The Geoffrey Owens story is similar, in some ways.

Owens, as the whole world knows by now, played Sondra Huxtable's husband Elvin on the TV hit, The Cosby Show, from 1985 to 1992. But actors' fortunes are known to rise and fall; that's apparently why Owens was working at a Trader Joe's in Clifton, N.J.

There, a shopper named Karma Lawrence snapped his photo and offered it to celebrity websites. The Daily Mail, in the U.K., published a story about Owens on Aug. 30. That led to a second "outing," so to speak, by Fox News. Social media then went crazy -- all creating the distinct impression that these various media players were trying to shame the actor.

But let's hear it for how Owens, 57, responded; he was "devastated" by the photos, but he wasn't bitter. "No one should feel sorry for me. … I've had a great life. I've had a great career. I've had a career that most actors would die for," he proudly told Good Morning America on Tuesday.

"I got to a point where I'd been teaching acting and directing for 30-plus years but it just didn't add up enough," Owens said. "You've got to do what you've got to do."

In short, no shame. You've got a family to support and you're able-bodied and in your right mind -- so you go out and get a job. Any job. And you don't apologize.

Owens's attitude resonated for me, reminding me of the Christmas season of 2013, when, at the tail end of the recession, and deep in debt, I took a job from Thanksgiving to New Year's, selling scarves and fancy tablet covers at Macy's for the princely salary of $8 an hour.

Like I said: You have responsibilities. You fulfill them. I was -- still am -- a single mom; I'd been laid off my editing job in 2008 and was making a very slim living freelance copyediting (with few assignment around in those years), teaching very part-time and plowing through the last of my retirement savings.

Macy's, in fact, wasn't all that bad. I loved counseling old dudes on what scarf their wives would prefer as a gift. ("Tell me, what are her colors?" I'd say with my most sincere face).

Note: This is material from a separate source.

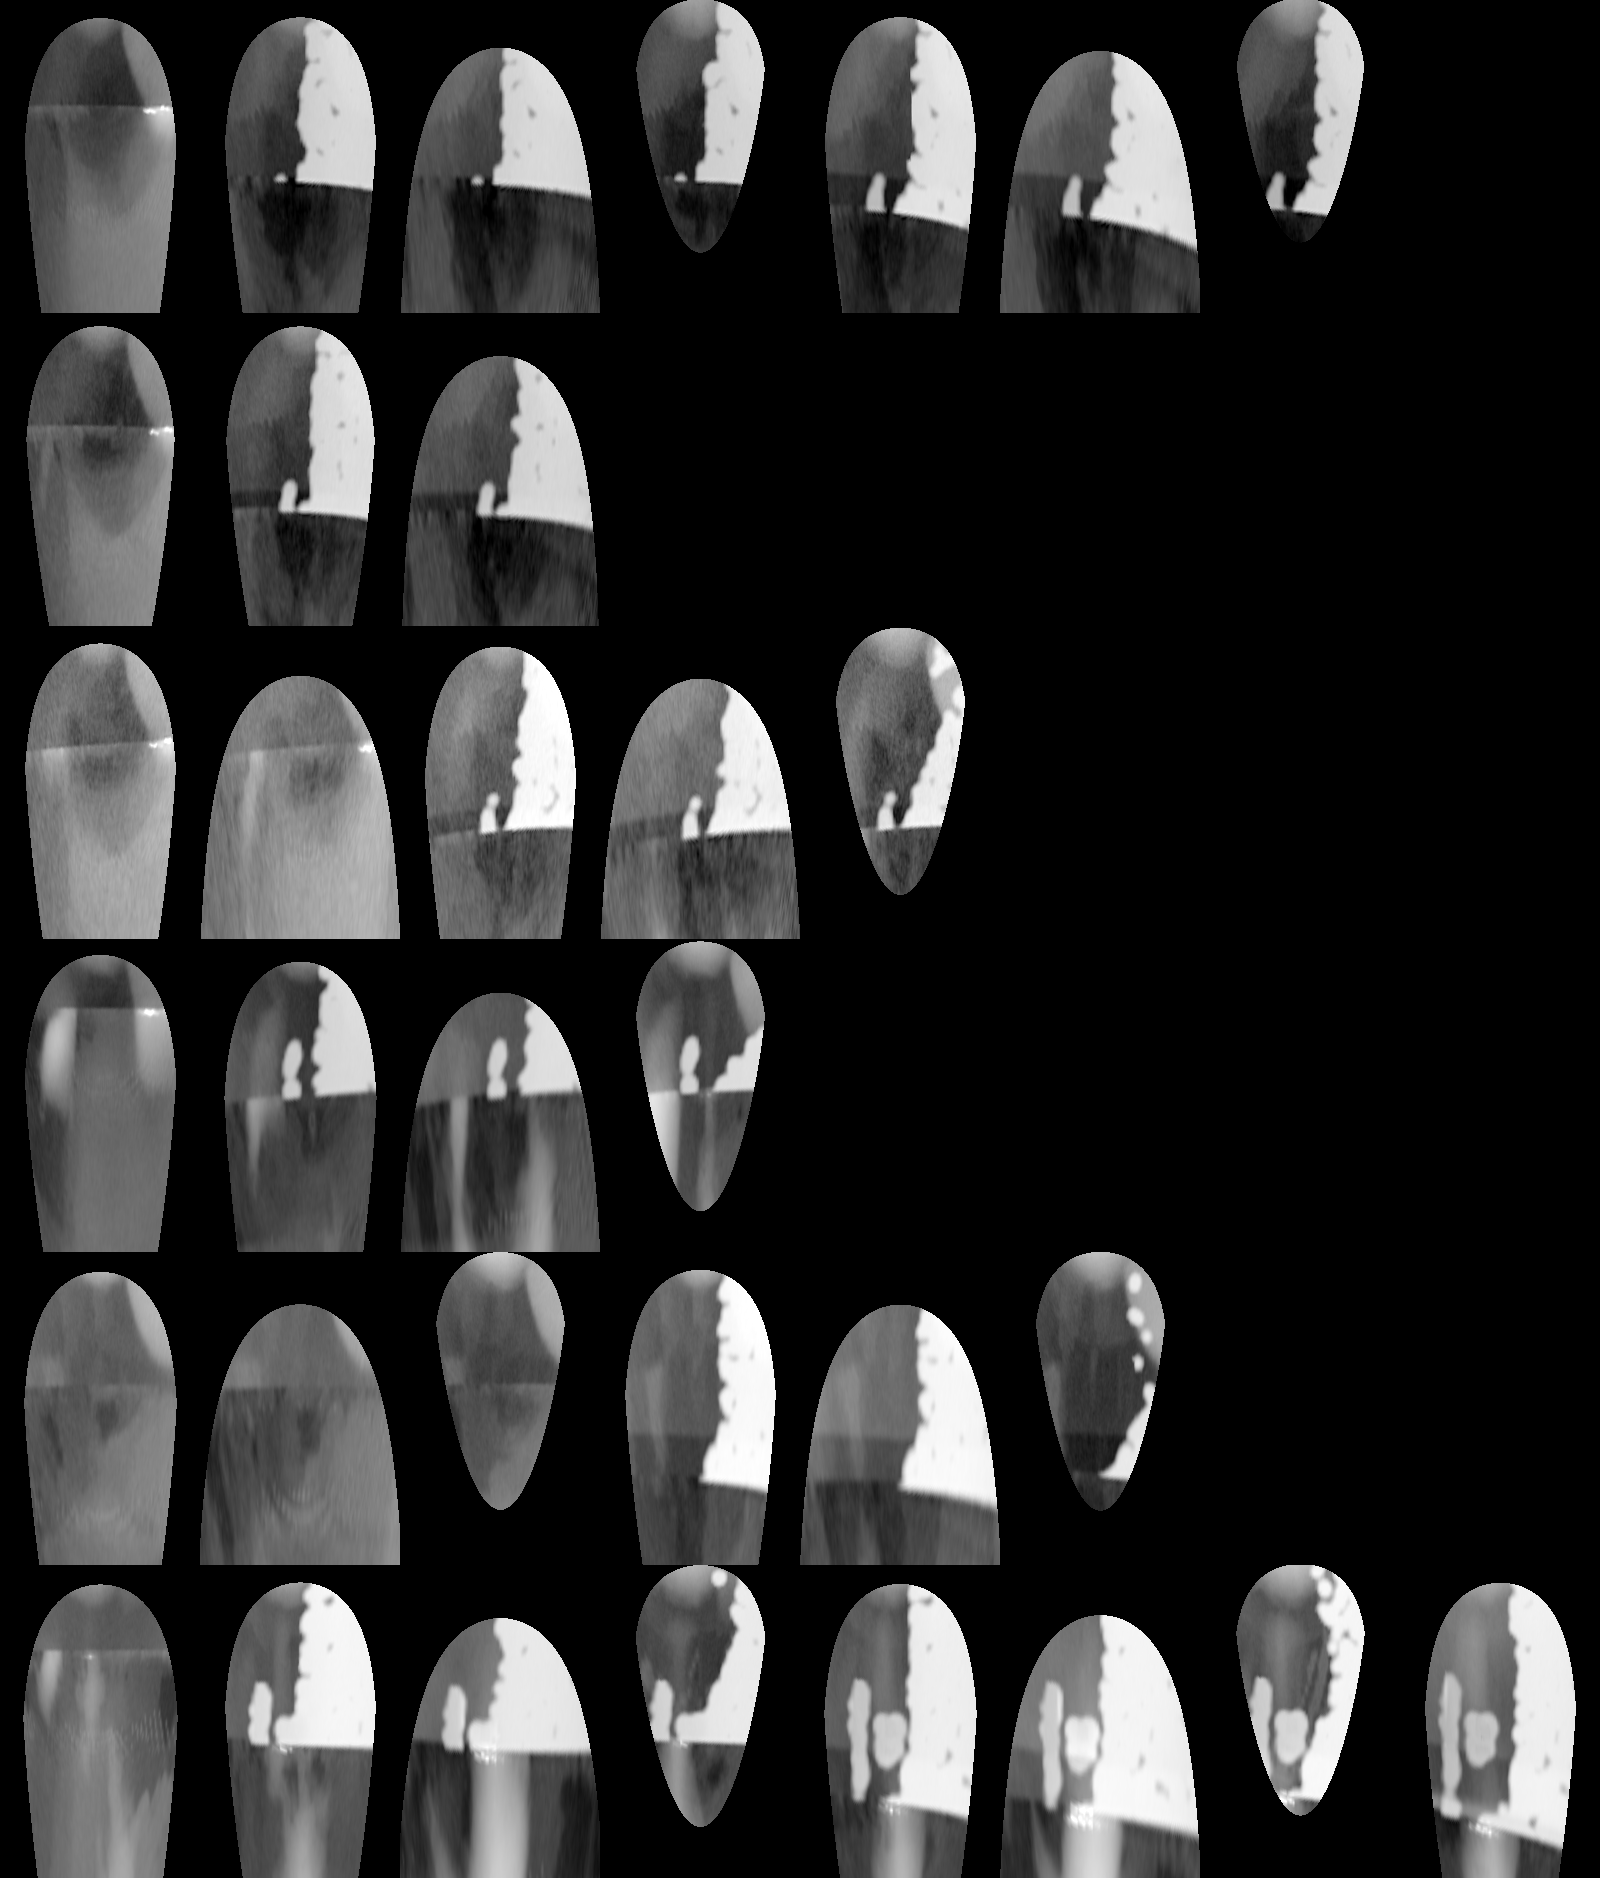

I took pride in those tables of sale items I'd just lovingly put back in order (for at least a few minutes).

Geoffrey Owens as Elvin Tibideaux in The Cosby Show
Image Credit: NBCU | Getty Images

Sure, there were the down sides, like the long intervals between bathroom breaks. And of course there was Christmas Eve at 6:30 p.m., just ahead of the store's 7 p.m. closing, when the crush of very last-minute, very aggressive gift-buyers almost drove me crazy. ("I'm not leaving until you find me a large gift box," one particularly angry and obnoxious woman announced, taking a wide-armed stance in front of my register and literally pushing other people aside. I grabbed a store runner by the lapels and begged him to find me that box.)

Still, you know what? I wasn't at all embarrassed to be capping my 30-year career in journalism with a minimum-wage job. You gotta do what you gotta do.

As for Owens, he had the last laugh. Not only did the photographer behind his "outing," Karma Lawrence, get all kinds of online hate mail, but she apologized. "So much hate. So much nastiness. Oh, it's been terrible," she said. And Owens? He now seems to be sitting pretty.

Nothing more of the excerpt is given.